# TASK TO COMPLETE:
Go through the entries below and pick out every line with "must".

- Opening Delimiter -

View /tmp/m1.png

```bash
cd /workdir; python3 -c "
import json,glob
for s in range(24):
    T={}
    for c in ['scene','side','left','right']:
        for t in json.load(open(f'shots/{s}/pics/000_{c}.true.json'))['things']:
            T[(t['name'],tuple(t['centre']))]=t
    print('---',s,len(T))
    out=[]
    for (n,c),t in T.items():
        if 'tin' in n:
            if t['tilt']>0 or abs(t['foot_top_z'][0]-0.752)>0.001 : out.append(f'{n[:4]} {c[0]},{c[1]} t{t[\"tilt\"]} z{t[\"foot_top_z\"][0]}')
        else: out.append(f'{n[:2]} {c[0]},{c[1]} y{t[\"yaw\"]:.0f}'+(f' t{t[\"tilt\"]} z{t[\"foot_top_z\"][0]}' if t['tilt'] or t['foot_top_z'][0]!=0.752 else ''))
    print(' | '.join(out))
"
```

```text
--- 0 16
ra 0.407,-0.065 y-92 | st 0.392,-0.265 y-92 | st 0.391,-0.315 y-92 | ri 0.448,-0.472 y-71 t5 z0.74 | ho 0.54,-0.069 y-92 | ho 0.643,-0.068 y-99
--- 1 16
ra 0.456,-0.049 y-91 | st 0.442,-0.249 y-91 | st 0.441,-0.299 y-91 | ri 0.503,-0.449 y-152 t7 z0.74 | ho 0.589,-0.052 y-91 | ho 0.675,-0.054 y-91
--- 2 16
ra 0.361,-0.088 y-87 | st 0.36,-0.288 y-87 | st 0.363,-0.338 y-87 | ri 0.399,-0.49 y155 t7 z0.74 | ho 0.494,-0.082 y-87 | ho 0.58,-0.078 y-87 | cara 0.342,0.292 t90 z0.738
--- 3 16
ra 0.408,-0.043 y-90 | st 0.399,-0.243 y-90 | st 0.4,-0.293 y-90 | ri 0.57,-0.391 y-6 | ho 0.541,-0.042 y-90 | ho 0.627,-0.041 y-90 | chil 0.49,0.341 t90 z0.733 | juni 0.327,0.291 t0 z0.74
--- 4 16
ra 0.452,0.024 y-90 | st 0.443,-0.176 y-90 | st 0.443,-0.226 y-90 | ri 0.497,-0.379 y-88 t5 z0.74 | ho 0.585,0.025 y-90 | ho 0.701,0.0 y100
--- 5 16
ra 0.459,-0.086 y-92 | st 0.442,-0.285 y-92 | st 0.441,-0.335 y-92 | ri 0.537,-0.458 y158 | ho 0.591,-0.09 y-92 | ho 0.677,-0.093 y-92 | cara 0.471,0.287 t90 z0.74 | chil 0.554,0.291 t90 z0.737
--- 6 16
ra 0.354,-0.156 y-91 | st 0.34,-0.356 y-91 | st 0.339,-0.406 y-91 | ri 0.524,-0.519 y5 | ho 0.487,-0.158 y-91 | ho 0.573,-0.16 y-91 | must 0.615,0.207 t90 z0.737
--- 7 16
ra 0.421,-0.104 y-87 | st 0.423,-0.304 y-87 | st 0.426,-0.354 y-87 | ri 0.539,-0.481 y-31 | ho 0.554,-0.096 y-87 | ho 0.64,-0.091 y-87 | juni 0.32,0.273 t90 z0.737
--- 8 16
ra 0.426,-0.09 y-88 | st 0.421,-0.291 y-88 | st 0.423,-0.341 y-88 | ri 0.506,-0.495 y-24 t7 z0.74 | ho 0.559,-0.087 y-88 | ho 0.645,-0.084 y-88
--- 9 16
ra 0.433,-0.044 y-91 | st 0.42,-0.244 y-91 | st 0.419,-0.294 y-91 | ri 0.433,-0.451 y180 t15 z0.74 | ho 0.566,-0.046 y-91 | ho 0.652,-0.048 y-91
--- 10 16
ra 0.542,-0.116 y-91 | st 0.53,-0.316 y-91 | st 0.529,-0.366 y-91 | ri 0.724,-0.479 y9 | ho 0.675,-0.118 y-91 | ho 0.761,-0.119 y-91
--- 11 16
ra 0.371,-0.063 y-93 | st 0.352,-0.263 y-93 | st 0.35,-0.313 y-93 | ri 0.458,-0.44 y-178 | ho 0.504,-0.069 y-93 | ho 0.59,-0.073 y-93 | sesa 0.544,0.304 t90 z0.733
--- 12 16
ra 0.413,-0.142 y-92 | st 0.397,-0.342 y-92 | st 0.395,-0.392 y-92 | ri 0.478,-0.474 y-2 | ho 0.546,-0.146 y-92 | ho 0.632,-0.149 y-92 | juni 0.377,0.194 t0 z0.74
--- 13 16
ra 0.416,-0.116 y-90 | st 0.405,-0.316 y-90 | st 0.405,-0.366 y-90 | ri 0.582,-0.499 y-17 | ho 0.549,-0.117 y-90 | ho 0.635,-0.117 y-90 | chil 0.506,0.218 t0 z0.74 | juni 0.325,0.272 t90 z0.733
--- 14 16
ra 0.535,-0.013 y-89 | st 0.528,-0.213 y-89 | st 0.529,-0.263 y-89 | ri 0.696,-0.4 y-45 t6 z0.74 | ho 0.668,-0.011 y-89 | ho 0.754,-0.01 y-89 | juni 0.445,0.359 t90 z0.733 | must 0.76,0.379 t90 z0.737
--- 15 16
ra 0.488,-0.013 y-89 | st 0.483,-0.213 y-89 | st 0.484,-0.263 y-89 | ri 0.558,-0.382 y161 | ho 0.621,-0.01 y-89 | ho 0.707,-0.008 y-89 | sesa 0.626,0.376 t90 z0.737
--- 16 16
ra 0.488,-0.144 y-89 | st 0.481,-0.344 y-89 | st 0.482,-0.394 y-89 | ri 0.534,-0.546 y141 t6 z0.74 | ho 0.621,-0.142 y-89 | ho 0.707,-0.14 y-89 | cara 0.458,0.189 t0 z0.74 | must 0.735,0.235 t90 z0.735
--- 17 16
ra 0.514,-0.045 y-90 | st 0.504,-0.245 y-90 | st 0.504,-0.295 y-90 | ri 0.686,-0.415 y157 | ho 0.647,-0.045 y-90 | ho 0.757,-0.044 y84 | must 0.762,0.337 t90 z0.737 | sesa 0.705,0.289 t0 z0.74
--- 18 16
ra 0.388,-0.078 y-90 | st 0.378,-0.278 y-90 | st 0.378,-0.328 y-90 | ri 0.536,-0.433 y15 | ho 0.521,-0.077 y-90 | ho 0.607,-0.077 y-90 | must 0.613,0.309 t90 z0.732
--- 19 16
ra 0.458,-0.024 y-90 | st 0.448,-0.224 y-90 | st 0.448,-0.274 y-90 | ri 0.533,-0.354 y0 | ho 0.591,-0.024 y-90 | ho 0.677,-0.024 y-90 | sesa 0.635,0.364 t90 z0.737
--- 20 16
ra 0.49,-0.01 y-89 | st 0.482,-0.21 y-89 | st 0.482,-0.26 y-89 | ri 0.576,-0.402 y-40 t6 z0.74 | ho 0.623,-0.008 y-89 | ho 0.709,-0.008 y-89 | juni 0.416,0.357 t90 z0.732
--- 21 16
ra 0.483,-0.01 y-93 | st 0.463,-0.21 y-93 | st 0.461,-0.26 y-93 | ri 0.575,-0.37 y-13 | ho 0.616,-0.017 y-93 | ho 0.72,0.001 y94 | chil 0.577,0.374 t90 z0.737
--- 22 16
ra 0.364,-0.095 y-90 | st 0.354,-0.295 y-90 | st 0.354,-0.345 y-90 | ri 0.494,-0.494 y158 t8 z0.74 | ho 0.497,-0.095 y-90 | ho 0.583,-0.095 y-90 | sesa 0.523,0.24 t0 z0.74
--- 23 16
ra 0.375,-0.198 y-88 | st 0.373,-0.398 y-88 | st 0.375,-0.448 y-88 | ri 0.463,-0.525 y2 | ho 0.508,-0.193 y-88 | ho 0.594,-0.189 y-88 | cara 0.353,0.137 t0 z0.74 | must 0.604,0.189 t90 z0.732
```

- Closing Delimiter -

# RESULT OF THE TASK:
ra 0.354,-0.156 y-91 | st 0.34,-0.356 y-91 | st 0.339,-0.406 y-91 | ri 0.524,-0.519 y5 | ho 0.487,-0.158 y-91 | ho 0.573,-0.16 y-91 | must 0.615,0.207 t90 z0.737
ra 0.535,-0.013 y-89 | st 0.528,-0.213 y-89 | st 0.529,-0.263 y-89 | ri 0.696,-0.4 y-45 t6 z0.74 | ho 0.668,-0.011 y-89 | ho 0.754,-0.01 y-89 | juni 0.445,0.359 t90 z0.733 | must 0.76,0.379 t90 z0.737
ra 0.488,-0.144 y-89 | st 0.481,-0.344 y-89 | st 0.482,-0.394 y-89 | ri 0.534,-0.546 y141 t6 z0.74 | ho 0.621,-0.142 y-89 | ho 0.707,-0.14 y-89 | cara 0.458,0.189 t0 z0.74 | must 0.735,0.235 t90 z0.735
ra 0.514,-0.045 y-90 | st 0.504,-0.245 y-90 | st 0.504,-0.295 y-90 | ri 0.686,-0.415 y157 | ho 0.647,-0.045 y-90 | ho 0.757,-0.044 y84 | must 0.762,0.337 t90 z0.737 | sesa 0.705,0.289 t0 z0.74
ra 0.388,-0.078 y-90 | st 0.378,-0.278 y-90 | st 0.378,-0.328 y-90 | ri 0.536,-0.433 y15 | ho 0.521,-0.077 y-90 | ho 0.607,-0.077 y-90 | must 0.613,0.309 t90 z0.732
ra 0.375,-0.198 y-88 | st 0.373,-0.398 y-88 | st 0.375,-0.448 y-88 | ri 0.463,-0.525 y2 | ho 0.508,-0.193 y-88 | ho 0.594,-0.189 y-88 | cara 0.353,0.137 t0 z0.74 | must 0.604,0.189 t90 z0.732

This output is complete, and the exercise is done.